Referring to its "roller-coaster pattern of economic growth," Fannie Mae summarized the economy and housing in 2014 as a year that started with a deep hole and ended with a whimper. A brutally cold first quarter put economic growth in that deep hole at the beginning but it came back "with a vengeance" making the second quarter the strongest for growth in more than two years. The third quarter saw growth flag again and it "is poised to weaken further, as some unsustainable forces that drove activity in the third quarter reverse in the final quarter."
Fannie Mae's Macroeconomic Forecasting Team headed by Senior Vice President and Chief Economist Doug Duncan reprise 2014 in the December edition of its Economic and Strategic Research report. They see the year overall as one in which economic growth comes in at what they call an unspectacular pace of 2.1 percent, 1 percentage point below the 2013 pace. Next year however will be better, driven by improving private domestic demand, a better outlook for consumer income, rising consumer and business confidence, a broadening housing recovery and they expect full year 2015 growth of 2.7 percent.
The rising trend of the "quits rate," a key indicator of labor market confidence from the Job Openings and Labor Turnover Survey (JOLTS) supports, the Team says, its view that wage gains are poised to accelerate. Private wages in the Employment Cost Index tend to lag the quits rate. Such improving income prospects they say are key to increasing the sub-par rate of housing formation but the full recovery of the housing sector will require truly meaningful gains in that income.
This year has been a disappointing one for housing recovery. Improvement was tentative, especially for the single-family sector which was held back first by the aforementioned severe winter weather and then by a spike in mortgage rates. While rates have stabilized, demand remains low as homebuyers have not yet moved aggressively into the void left by exiting investors.
Recent indicators, the economists say, have been generally positive; existing home sales were up in both September and October, increasing to the highest levels since the previous fall, and inventories reached their lowest levels since March. New home sales, however, improved little in the last half of the year.
Nonetheless the National Association of Home Builders' measure of builder confidence rebounded sharply in November although building itself has been mixed all year. Multifamily building starts have been the strongest since 2006 and are expected to post double-digit gains for the fourth straight year while single family permits and starts have been much more modest with starts up only 10 percent from last year. All residential construction starts are expected to come in below one million units which the economists called "anemic" by historical standards.
Most of the major indexes continue to show price growth moderating. Still tight inventories continue to support healthy price gains even in the face of soft homebuyer demand.

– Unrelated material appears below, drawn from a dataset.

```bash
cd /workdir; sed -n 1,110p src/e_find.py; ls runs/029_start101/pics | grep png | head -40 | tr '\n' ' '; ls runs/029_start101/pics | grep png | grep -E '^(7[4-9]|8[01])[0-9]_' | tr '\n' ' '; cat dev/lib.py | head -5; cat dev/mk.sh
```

The Team says it expects 2015 will bring "a broad-based but measured housing recovery amid improving consumer sentiment and income growth, slowly easing lending standards, and continued historically low mortgage rates." Long term Treasury yield will remain depressed because of soft spots in several of the globe's economies and they expect that, as the Federal Reserve begins to raise short-term interest rates in the third quarter of 2015, the yield curve will flatten further. Fixed mortgage interest rates are expected to stay below 4.5 percent through 2015, continuing to support the housing market.
Fannie Mae projects housing starts will increase about 22 percent and total home sales will grow about by about 5 percent after finishing 2014 down 3 percent. Applications for refinancing, according to the Mortgage Bankers Association, have plummeted, "setting the stage for a purchase market in 2015."
Total mortgage applications are expected to edge up next year, after falling almost 40 percent this year. Fannie Mae projects originations to total $1.13 trillion reflecting an increase in purchasing that will slightly more than offset an expected decline in refinancing of 37 percent. This drop will be in addition to an expected decrease of 40 percent in refinancing in 2014 and 60 percent in 2013. Total single-family (1- to 4-unit properties) mortgage debt outstanding should post a slight decline in 2014 before picking up modestly in coming years.